DeNiro’s Pat Senior is his best role in years. He imbues the father with his own pathology (he’s obsessive compulsive) and also has anger management issues like his son, so that apple hasn’t fallen far from the tree. The relationship between father and son becomes something connected to football (dad is a huge Philadelphia Eagles fan), but this also has something to do with the bookmaking and a possibility of a big payday. Pat and Tiffany become entwined in a bet that will either bring dad huge winnings or sink him into debt forever.

Russell’s screenplay (based on Matthew Quick’s novel) is a layered and textured thing of beauty. There are so many nuances, connections made after it seems a thread has been left dangling, and every character has a moment that is authentic and clarifies not only his or her actions but adds to the overall story. As the relationship between Pat and Tiffany develops, we see them not so much as star-crossed lovers but passing ships in the night. The question remains throughout whether Pat will wake up and appreciate Tiffany for what she is before it is too late and their ships go off into different directions forever.
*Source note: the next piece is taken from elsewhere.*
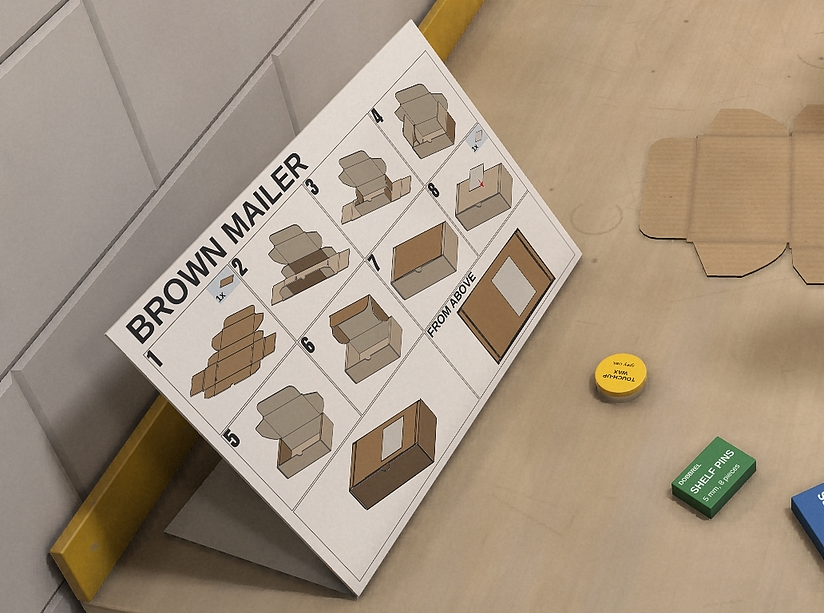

This film is a perfect tale for the fractured world in which we live. It doesn’t present us with perfect male and female leads but true to life people with real disabilities. Though the film is about two people with faults, they also have strengths that make them rise above their conflicts with each other and the world. They slowly find in one another a reason to go on, and thus they are not only good for each other emotionally but also spiritually. It is so refreshing to see a film that does not take the cookie cutter route to the denouement. We cannot be sure until the very last minutes how things will turn out, and you have to give Russell credit for making what is basically the anti-rom-com.

Since I don’t believe in spoilers, all I can say is that once you have seen the film you have to make the call as to how you handle the ending. Will you throw the book out the window or will you embrace it for what it is: simply the best romantic comedy of the year with lots of drama thrown in for effect.

Oh, and I guarantee you will never hear “My Cherie Amour” again and not think of Cooper’s Pat and his tortured face as he keeps hearing the song in his head. He certainly should win the Oscar for best actor, but being up against Daniel Day Lewis for his portrayal of Lincoln is like David going up against Goliath, but perhaps Cooper can master the slingshot. Maybe happy endings can happen after all.